M.D. numero 38, 14 dicembre 2005

Trial
Insufficienza di vitamina D e fratture
di Livia Tonti

In quasi tutti i pazienti ricoverati per fratture da trauma minimo si riscontra una ipovitaminosi D: è quanto emerge da un recente studio, che fornisce ulteriori elementi di approfondimento sull’importanza di un adeguato apporto di questa vitamina nei soggetti ad alto rischio di fratture

C
onoscere a fondo i meccanismi che intervengono nella fragilità ossea può permettere di acquisire informazioni che consentano di migliorare la gestione di coloro che sono a rischio di osteoporosi e di prevenire, possibilmente, diverse fratture spontanee o da piccoli traumi.
In questo senso, riveste uno spiccato interesse un recentissimo studio di Simonelli et al (Curr Med Res Opin 2005; 21: 1069-74) che arricchisce le informazioni a disposizione sul ruolo svolto in quest’ambito dalla carenza di vitamina D.
L’intento dello studio di Simonelli è stato quello di registrare la prevalenza di casi di insufficienza di questa vitamina in una popolazione adulta ricoverata per fratture dovute a traumi minimi e presumibilmente affetta da osteoporosi, da quanto deducibile sulla base della storia clinica.
Sono stati perciò coinvolti 82 soggetti con più di 50 anni ricoverati consecutivamente per fratture del femore o degli arti in seguito a un trauma minimo.
La concentrazione media di 25(OH)D (25-idrossivitamina D o calcifediolo, metabolitano attivo della vitamina D) è risultata di 14.2 ng/mL, molto più bassa quindi dei 30 ng/mL considerati il valore soglia al di sotto del quale si delinea una condizione di ipovitaminosi.
Presentava concentrazioni di 25(OH)D al di sotto di questo valore il 97.4% dei pazienti, l’81% era al di sotto di 20 ng/mL e 1 su 5 presentava valori addirittura al di sotto dei 9 ng/mL (figura 1), evidenziando come in questa popolazione di soggetti con una propensione alle fratture i livelli di vitamina D siano molto ridotti.
Il ruolo svolto dalla vitamina D nell’assicurare l’assorbimento del calcio con la dieta e la normale mineralizzazione dell’osso è noto da tempo, ma più recentemente sono diverse le evidenze accumulatesi sulla sua importanza nel mantenere la forza muscolare e nel ridurre il rischio di fratture.
I risultati di questo studio, in aggiunta a quanto emerso da altre indagini condotte su popolazioni simili, evidenziano ulteriormente l’importante ruolo della vitamina D nella salute dell’osso, in particolare nel paziente con osteoporosi, e contribuiscono a giustificare quanto emerso da alcuni studi che hanno evidenziato come la supplementazione di vitamina D può contribuire a prevenire le fratture osteoporotiche (Endocr Rev 2002; 23: 560-9) e può aiutare nel processo di riparazione della frattura stessa (Calcif Tissue Int 2004; 75: 183-8).


Le principali fonti di vitamina D
La vitamina D si forma principalmente nella pelle per azione dei raggi ultravioletti.
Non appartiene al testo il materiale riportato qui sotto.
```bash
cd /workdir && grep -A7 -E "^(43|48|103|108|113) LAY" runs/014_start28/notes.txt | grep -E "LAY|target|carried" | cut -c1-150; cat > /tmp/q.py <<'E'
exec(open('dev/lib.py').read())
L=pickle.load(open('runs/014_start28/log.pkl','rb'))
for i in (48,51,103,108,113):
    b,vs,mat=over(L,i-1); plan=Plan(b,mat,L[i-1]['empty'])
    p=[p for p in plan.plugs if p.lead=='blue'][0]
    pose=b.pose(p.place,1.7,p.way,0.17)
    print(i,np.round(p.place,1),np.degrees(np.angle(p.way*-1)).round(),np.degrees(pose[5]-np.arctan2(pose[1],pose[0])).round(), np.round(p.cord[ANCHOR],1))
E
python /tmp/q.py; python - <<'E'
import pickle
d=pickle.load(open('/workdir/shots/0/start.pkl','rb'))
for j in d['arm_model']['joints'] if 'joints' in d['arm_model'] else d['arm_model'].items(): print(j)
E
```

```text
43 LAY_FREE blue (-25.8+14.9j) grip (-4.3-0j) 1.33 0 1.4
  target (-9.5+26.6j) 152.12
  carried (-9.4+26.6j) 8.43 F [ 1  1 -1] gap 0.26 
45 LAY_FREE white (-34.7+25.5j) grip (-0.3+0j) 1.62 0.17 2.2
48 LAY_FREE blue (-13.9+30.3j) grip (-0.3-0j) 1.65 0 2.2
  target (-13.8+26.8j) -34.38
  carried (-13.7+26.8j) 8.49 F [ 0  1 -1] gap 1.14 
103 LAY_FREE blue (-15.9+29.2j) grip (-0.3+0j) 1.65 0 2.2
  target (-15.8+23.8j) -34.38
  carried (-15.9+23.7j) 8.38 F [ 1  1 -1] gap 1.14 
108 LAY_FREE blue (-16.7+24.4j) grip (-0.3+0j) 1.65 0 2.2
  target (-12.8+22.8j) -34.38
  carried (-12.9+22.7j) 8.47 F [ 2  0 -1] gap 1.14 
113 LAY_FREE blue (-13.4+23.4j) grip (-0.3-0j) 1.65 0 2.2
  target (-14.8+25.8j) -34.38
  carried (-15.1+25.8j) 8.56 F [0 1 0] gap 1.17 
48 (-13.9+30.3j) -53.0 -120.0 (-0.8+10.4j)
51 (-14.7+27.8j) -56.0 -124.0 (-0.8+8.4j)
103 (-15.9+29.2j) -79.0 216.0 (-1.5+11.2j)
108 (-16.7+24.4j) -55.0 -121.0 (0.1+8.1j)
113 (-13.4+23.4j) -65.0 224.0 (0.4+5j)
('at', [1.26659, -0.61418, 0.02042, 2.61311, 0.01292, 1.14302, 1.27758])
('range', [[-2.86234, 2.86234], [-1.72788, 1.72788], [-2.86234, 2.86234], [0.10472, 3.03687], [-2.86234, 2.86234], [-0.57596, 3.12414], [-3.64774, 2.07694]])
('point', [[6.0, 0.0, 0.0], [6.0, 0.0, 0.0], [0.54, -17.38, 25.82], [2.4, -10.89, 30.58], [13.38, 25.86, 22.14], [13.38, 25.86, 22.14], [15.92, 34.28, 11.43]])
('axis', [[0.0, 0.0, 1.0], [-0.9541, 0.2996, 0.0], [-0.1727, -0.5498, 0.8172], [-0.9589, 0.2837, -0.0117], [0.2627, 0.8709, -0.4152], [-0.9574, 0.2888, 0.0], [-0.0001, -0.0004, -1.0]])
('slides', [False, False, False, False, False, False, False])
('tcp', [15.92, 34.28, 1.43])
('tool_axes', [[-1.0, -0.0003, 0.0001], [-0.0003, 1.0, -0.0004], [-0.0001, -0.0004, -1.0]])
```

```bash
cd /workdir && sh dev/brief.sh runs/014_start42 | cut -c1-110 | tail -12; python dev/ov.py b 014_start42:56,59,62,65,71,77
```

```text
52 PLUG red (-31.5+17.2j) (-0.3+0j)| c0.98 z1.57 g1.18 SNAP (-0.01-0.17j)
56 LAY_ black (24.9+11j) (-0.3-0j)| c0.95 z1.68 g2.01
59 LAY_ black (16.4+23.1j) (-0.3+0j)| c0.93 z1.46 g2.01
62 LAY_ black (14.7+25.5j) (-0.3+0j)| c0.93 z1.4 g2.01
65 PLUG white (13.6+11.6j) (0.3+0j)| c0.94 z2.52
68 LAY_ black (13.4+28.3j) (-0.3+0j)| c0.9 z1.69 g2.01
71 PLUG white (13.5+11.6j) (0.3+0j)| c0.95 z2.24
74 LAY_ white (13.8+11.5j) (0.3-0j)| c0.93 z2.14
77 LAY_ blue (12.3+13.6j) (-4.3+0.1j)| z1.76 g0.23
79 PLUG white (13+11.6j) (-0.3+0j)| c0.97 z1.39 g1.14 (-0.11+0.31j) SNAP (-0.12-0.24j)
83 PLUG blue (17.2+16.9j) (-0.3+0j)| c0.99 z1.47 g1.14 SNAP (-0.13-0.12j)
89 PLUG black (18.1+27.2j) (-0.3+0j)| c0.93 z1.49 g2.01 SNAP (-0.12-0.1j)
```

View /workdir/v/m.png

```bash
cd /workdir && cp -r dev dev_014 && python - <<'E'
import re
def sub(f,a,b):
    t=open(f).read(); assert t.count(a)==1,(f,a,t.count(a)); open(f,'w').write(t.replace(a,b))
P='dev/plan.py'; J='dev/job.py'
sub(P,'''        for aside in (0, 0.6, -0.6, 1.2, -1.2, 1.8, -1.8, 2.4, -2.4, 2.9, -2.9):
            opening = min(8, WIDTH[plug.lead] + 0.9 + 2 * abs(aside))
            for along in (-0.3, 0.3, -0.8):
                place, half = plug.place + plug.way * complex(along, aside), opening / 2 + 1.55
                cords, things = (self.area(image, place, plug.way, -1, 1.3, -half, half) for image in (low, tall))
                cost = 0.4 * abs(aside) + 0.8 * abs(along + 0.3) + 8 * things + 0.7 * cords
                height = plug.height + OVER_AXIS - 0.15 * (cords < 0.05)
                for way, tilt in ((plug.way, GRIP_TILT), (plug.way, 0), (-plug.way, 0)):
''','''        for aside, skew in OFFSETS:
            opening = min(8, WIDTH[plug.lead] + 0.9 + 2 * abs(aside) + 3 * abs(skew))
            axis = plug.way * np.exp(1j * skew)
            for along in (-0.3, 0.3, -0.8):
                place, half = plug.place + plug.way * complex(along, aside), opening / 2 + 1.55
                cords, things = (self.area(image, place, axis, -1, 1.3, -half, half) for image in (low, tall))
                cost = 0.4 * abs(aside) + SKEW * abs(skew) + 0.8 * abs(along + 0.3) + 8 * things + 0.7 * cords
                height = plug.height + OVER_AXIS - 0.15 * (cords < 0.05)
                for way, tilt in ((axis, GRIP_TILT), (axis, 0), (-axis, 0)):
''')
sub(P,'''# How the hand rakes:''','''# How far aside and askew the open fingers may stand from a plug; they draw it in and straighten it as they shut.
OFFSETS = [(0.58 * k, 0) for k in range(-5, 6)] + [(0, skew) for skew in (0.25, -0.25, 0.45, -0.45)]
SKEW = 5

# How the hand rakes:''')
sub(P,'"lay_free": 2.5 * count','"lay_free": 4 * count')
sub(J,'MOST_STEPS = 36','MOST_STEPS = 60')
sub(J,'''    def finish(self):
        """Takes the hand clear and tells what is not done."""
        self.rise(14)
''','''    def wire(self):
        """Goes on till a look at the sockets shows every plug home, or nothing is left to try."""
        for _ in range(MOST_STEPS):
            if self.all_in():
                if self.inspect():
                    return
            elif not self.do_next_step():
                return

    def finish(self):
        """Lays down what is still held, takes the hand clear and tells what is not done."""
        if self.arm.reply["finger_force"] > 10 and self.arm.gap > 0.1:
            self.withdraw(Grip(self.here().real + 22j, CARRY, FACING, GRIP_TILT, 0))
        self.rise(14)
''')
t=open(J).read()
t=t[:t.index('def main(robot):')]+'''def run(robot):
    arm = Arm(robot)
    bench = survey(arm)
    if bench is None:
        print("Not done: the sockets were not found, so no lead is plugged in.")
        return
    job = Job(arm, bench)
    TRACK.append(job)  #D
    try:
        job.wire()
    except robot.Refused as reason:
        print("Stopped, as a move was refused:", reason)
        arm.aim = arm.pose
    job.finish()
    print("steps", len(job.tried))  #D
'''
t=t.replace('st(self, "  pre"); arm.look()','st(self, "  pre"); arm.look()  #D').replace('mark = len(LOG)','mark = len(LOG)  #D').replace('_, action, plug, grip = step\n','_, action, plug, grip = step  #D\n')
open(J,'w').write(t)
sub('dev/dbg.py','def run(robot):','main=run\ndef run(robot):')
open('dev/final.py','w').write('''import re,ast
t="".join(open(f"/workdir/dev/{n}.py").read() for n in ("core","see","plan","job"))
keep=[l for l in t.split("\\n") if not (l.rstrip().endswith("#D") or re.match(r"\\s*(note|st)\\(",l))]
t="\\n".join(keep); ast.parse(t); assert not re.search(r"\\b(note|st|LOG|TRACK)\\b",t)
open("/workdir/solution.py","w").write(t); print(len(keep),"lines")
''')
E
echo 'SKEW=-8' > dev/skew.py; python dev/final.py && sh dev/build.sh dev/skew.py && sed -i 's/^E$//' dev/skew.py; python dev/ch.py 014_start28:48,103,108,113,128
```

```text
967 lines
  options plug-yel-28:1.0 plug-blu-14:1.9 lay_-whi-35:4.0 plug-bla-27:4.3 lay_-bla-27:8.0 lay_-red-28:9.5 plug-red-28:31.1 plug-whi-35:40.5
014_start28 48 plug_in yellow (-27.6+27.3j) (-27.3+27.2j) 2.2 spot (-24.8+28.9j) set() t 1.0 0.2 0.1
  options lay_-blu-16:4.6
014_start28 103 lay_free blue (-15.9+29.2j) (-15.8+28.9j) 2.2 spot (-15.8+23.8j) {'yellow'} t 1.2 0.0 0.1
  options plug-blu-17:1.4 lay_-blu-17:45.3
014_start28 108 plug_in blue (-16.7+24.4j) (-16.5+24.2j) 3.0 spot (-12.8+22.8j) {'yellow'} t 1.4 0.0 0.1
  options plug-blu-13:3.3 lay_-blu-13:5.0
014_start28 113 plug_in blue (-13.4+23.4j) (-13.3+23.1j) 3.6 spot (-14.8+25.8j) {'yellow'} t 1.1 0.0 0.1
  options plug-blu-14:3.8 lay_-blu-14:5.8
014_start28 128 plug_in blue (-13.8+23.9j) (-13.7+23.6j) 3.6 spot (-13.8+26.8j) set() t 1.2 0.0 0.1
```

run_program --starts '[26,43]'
Alla latitudine dell’Italia, è stato calcolato che basterebbe stare all’aperto un’ora al giorno, con almeno mani e viso scoperti, per soddisfare appieno al fabbisogno di questa vitamina. La produzione cutanea può tuttavia essere ridotta dalla melanina (che riduce l’azione dei raggi UV sui precursori della vitamina D presenti nella pelle) e l’invecchiamento (che riduce invece la concentrazione di tali precursori).
Pochi alimenti (soprattutto i pesci grassi come aringhe, sgombri, tonno, salmone, sardine, latterini, alici e, in minore quantità, uovo e fegato) contengono quantità significative di vitamina D, tanto che in alcuni Paesi sono in vendita alimenti “fortificati” con un’aggiunta artificiale di vitamina D. In alcuni casi può essere consigliata, sotto controllo medico, la supplementazione.